As the movement developed it manifested a growing tension between revolution and reform. Its form was more radical than its content. While the rhetoric of the student leaders focused merely on a return to the status quo, the actions of the youth – the riots, the cars overturned and set on fire, the blockades of roads and railways, and the waves of occupations that shut down high schools and universities – announced the extent of the new generation’s disillusionment and rage. Despite all of this, however, the movement quickly disintegrated when the CPE law was eventually dropped. While the most radical segment of the movement sought to expand the rebellion into a general revolt against capitalism, they could not secure significant support and the demonstrations, occupations, and blockades dwindled and soon died. Ultimately the movement was unable to transcend the limitations of reformism.

The Greek uprising of December 2008 broke through many of these limitations and marked the beginning of a new cycle of class struggle. Initiated by students in response to the murder of an Athens youth by police, the uprising consisted of weeks of rioting, looting, and occupations of universities, union offices, and television stations. Entire financial and shopping districts burned, and what the movement lacked in numbers it made up in its geographical breadth, spreading from city to city to encompass the whole of Greece. As in France it was an uprising of youth, for whom the economic crisis represented a total negation of the future. Students, precarious workers, and immigrants were the protagonists, and they were able to achieve a level of unity that far surpassed the fragile solidarities of the anti-CPE movement.

Just as significantly, they made almost no demands.

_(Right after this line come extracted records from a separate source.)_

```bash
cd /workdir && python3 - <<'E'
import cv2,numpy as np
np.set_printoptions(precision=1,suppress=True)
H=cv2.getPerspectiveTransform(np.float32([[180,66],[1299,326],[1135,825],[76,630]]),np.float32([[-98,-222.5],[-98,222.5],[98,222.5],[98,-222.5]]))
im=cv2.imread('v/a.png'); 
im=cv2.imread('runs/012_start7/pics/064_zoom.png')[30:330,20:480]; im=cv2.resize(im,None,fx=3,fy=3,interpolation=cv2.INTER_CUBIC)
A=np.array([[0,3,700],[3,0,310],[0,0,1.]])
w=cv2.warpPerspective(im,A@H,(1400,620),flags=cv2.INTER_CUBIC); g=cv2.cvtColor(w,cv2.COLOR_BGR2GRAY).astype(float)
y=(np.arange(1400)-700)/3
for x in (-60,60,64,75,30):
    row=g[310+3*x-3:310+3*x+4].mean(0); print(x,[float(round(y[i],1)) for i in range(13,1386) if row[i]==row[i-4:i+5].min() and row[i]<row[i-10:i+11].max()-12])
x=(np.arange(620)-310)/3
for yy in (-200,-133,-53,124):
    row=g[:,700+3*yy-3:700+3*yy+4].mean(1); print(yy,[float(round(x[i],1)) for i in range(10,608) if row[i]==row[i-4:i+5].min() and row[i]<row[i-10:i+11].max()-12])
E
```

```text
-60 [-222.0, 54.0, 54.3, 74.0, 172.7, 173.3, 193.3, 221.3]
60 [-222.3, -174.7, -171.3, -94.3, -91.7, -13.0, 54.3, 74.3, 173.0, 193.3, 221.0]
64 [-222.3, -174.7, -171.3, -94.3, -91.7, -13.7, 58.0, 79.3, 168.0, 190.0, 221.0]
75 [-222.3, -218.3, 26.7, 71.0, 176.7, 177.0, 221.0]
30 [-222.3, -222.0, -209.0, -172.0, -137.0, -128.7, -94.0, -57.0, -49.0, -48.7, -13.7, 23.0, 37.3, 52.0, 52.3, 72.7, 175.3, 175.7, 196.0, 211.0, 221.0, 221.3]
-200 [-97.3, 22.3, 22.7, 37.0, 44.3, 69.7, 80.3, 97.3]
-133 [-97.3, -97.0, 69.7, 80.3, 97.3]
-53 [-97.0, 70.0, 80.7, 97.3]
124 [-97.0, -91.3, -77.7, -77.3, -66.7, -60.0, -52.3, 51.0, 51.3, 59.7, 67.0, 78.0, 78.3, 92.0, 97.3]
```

While of course some demonstrators sought to reform the police system or to critique specific government policies, in general they asked for nothing at all from the government, the university, the workplaces, or the police. Not because they considered this a better strategy, but because they wanted nothing that any of these institutions could offer. Here content aligned with form; whereas the optimistic slogans that appeared everywhere in French demonstrations jarred with the images of burning cars and broken glass, in Greece the rioting was the obvious means to begin to enact the destruction of an entire political and economic system.

Ultimately the dynamics that created the uprising also established its limit. It was made possible by the existence of a sizeable radical infrastructure in urban areas, in particular the Exarchia neighborhood in Athens. The squats, bars, cafes, and social centers, frequented by students and immigrant youth, created the milieu out of which the uprising emerged. However, this milieu was alien to most middle-aged wage workers, who did not see the struggle as their own. Though many expressed solidarity with the rioting youth, they perceived it as a movement of entrants – that is, of that portion of the proletariat that sought entrance to the labor market but was not formally employed in full-time jobs. The uprising, strong in the schools and the immigrant suburbs, did not spread to the workplaces.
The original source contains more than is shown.